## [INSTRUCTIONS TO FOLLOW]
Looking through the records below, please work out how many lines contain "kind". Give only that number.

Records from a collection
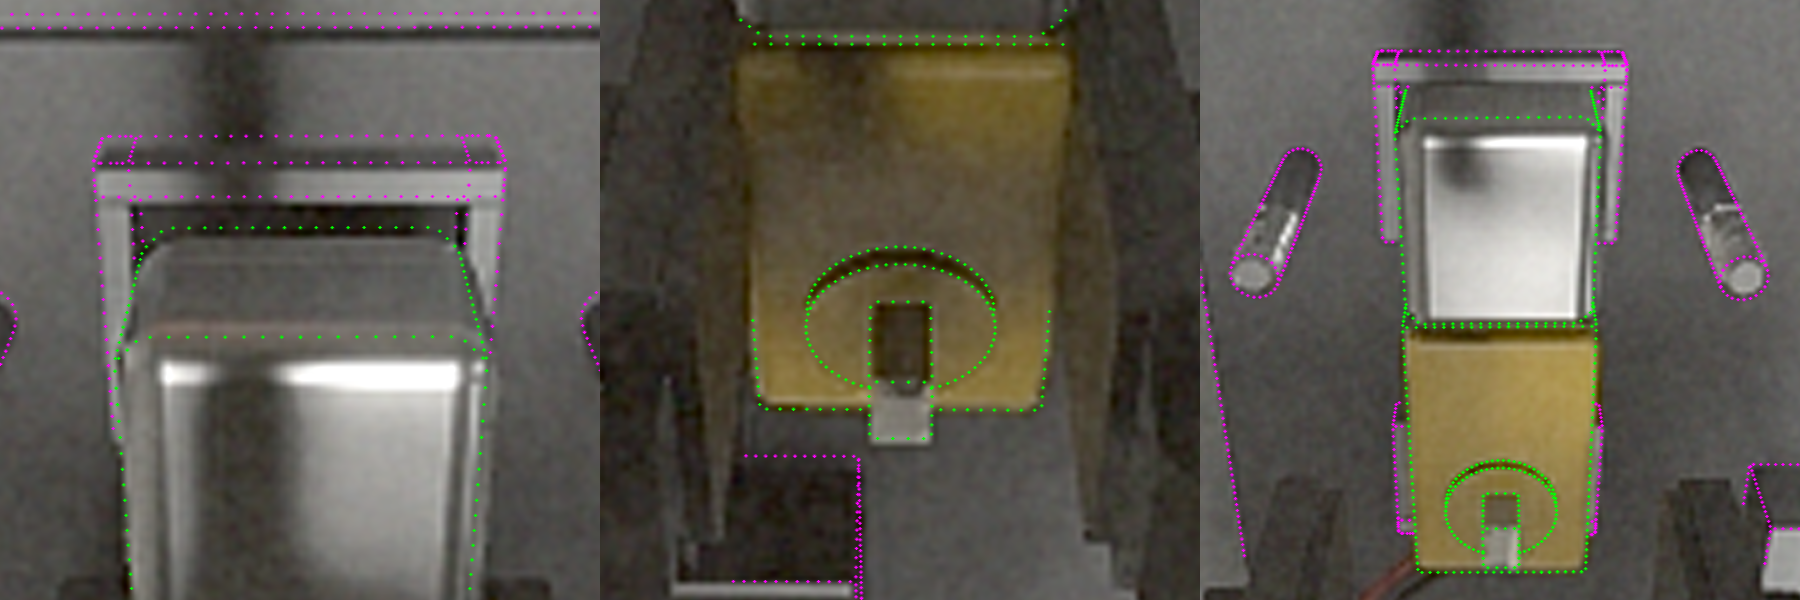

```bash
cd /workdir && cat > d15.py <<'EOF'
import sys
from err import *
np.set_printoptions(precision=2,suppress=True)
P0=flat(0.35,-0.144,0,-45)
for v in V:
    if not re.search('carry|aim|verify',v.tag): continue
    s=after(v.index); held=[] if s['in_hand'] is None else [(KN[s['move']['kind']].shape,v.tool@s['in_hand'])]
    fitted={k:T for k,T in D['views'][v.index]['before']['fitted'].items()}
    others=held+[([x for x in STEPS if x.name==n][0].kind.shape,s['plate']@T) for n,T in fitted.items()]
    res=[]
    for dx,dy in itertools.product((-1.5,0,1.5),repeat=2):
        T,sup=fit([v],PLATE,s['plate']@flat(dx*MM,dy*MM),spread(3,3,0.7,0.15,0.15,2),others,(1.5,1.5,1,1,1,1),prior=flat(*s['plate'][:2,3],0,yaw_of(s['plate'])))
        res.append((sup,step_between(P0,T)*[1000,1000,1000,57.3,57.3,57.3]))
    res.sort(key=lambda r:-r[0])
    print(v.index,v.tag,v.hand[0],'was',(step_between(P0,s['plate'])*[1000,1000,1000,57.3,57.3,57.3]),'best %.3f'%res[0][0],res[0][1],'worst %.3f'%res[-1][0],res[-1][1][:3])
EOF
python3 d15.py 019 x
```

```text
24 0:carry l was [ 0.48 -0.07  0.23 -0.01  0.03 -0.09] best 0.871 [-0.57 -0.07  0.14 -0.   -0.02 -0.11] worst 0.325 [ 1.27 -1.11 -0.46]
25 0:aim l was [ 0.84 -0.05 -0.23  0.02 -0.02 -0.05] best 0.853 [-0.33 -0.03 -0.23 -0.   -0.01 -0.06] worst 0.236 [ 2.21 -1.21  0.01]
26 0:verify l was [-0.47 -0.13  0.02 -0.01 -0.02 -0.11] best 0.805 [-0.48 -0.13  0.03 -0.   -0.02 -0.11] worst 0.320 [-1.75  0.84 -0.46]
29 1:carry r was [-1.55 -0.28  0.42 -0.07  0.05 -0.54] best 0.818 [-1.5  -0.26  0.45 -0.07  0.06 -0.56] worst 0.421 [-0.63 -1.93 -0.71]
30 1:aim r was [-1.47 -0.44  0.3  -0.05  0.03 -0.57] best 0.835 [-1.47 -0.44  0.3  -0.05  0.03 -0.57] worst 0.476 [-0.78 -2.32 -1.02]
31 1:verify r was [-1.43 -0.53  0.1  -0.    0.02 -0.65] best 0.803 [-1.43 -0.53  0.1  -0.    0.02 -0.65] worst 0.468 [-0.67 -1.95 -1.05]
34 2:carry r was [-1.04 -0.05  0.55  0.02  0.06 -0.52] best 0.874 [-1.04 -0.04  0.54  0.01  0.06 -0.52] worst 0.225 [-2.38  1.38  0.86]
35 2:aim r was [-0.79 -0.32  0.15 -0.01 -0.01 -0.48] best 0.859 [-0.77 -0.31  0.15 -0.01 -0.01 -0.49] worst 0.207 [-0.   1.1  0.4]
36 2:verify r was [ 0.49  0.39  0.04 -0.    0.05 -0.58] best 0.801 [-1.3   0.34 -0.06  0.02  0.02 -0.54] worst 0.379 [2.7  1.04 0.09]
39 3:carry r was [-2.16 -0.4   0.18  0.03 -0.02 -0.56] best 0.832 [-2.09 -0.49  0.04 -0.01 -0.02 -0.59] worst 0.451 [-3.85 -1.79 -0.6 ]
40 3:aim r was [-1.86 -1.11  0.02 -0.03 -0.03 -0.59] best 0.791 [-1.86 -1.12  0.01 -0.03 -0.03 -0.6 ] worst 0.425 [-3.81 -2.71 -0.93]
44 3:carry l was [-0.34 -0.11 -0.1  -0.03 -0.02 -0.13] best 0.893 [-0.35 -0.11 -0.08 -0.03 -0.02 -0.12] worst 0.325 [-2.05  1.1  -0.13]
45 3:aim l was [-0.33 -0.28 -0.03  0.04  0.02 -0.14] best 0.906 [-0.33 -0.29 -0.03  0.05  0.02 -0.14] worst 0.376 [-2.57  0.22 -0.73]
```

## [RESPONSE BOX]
2